Tragédia Anunciada

Negligência do governo federal em relação à Cinemateca é ‘um crime’, diz pesquisadora

Eloá Chouzal teme que cópias únicas de filmes que já não podem ser restaurados tenham sido consumidas pelo incêndio, além de diversos documentos que contam a história do cinema nacional

Corpo de Bombeiros/PMESP

Em abril, trabalhadores da Cinemateca haviam alertado para o risco iminente de incêndio

Tiago Pereira, da RBA

Eloá Chouzal teme que cópias únicas de filmes que já não podem ser restaurados tenham sido consumidas pelo incêndio, além de diversos documentos que contam a história do cinema nacional

São Paulo – A historiadora Eloá Chouzal, membro da Associação Brasileira de Preservação Audiovisual (ABPA), ficou em “estado de choque” quando soube do incêndio que atingiu o galpão da Cinemateca Brasileira na Vila Leopoldina, zona oeste de São Paulo, nesta quinta-feira (29).
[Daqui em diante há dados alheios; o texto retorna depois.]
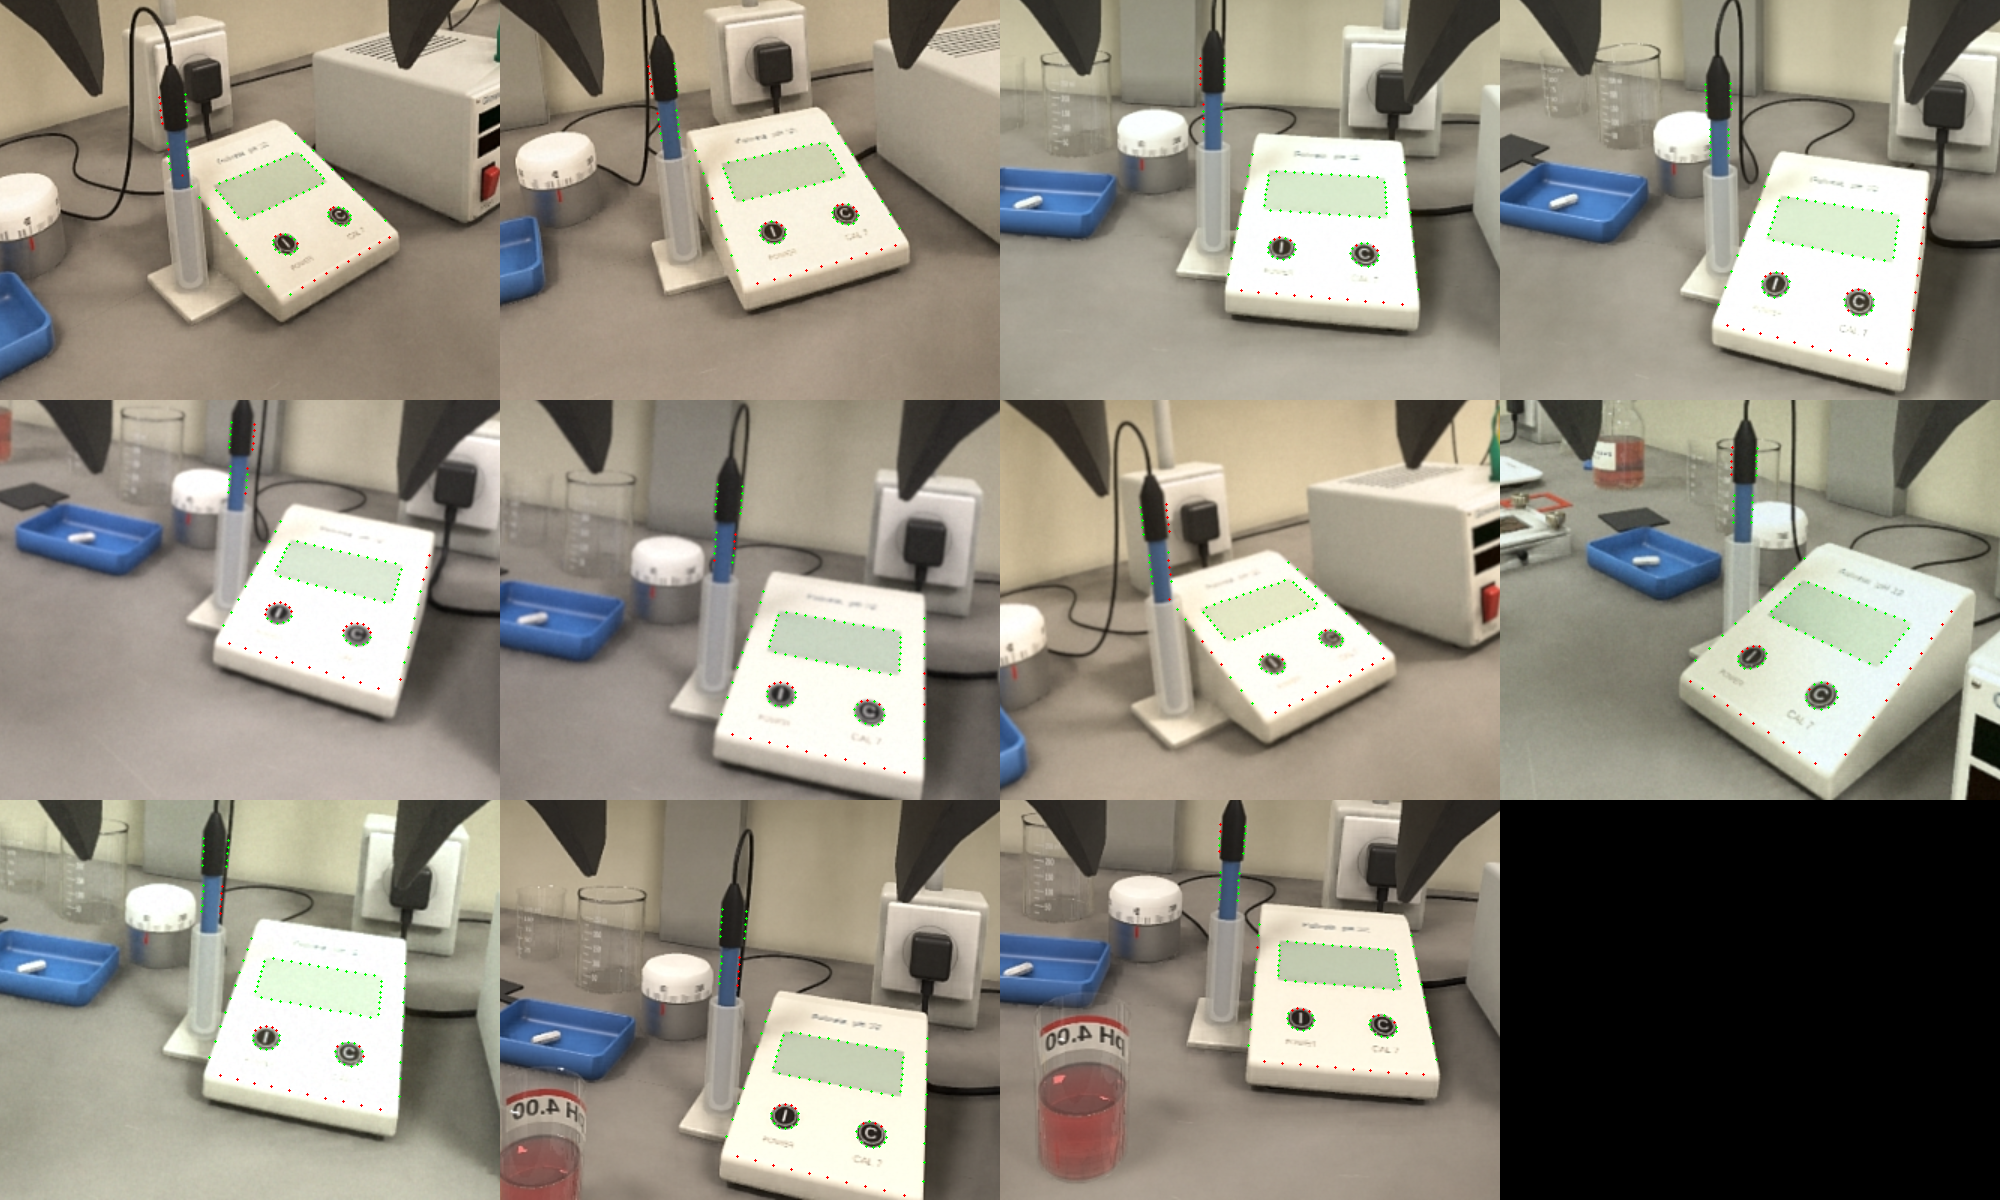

Ela classifica o episódio não como um “desastre”, mas um “crime”, dada a negligência do governo Bolsonaro. E disse que não é possível minimizar o ocorrido, com a justificativa de que a sede da Cinemateca não foi atingida.

“A gente vem há um ano e meio alertando o governo sobre a iminência desse desastre. Para mim, é um crime. O coração da Cinemateca é o seu acervo. Se você não cuida, se não tem trabalhadores, técnicos especializados, que monitoram o que está acontecendo nesse acervo, ele está abandonado”, disse Eloá, em entrevista a Marilu Cabañas, para o Jornal Brasil Atual, nesta sexta-feira (30).

De acordo com a pesquisadora, o galpão abrigava registros fundamentais do audiovisual brasileiro que provavelmente foram perdidos. São documentos relativos à história da Embrafilme, do Conselho Nacional de Cinema (Concine) e do Instituto Nacional de Cinema (INC). Além disso, o local também abrigava cópias únicas de negativos que já se deterioraram e não podem mais serem copiados.

Nesse sentido, Eloá alerta que a sede da Cinemateca também corre perigo. Após sucessivas mobilizações da classe artística, a Secretaria Especial de Cultura liberou verbas para a contratação de serviços básicos de manutenção. Mas os técnicos que cuidavam do acervo, demitidos no ano passado, não foram substituídos. “Não adianta colocar segurança, jardineiro e manutenção predial, se o que importa, o coração, a alma da cinemateca, não está sendo cuidada”.

A Cinemateca é uma tragédia anunciada

“Há um ano e meio a gente vem fazendo manifestações de todos os tipos: presenciais, mesmo em meio à pandemia, nas redes, com pessoas do mundo inteiro. Inclusive com federações internacionais manifestando preocupação com o risco de perda desse patrimônio”, lembrou Eloá. Em abril, os trabalhadores da Cinemateca, além de intelectuais e políticos, divulgaram uma carta aberta alertando para o descaso do governo. Graças ao corte de verbas e a demissão de funcionários, a ameaça de incêndio era iminente.

Os ataques do governo Bolsonaro começaram ainda em 2019, quando o então ministro da Educação, Abraham Weintraub, decidiu romper, unilateralmente, o contrato com a Associação de Comunicação Educativa Roquette Pinto (Acerp), que administrava a Cinemateca. 

Em junho de 2020, os trabalhadores da Cinemateca fizeram uma paralisação de 24 horas. No auge da pandemia, estavam sofrendo com atrasos de salários, deterioração das condições de trabalho e constante ameaça de demissões. Ao fim daquele mês, a empresa terceirizada contratada para a manutenção dos climatizadores necessários para a conservação dos filmes deixou de prestar serviço e a brigada de incêndios debandou. Até mesmo a prefeitura de São Paulo e o Ministério Público Federal (MPF) entraram com ação para reaver o controle do espaço.

Em meio a tudo isso, a Cinemateca foi transferida para a Secretaria Especial de Cultura. O titular da pasta, Mario Frias – que substituiu na função a atriz Regina Duarte, após sucessivos choques com classe artística – chegou até mesmo a anunciar que o acervo da Cinemateca seria transferido para Brasília. Em agosto, as chaves de instituição foram tomadas, enquanto as verbas continuavam congeladas.

Apagamento da memória

“O que esse governo quer é isso mesmo: Acabar com a memória, para colocar qualquer coisa no lugar. Para poderem dizer, até mesmo, que a Terra é plana. É muito desesperador”, apontou, indicando que o caminho é a resistência. “A gente vai tirar força de onde não tem e continuar nessa luta”.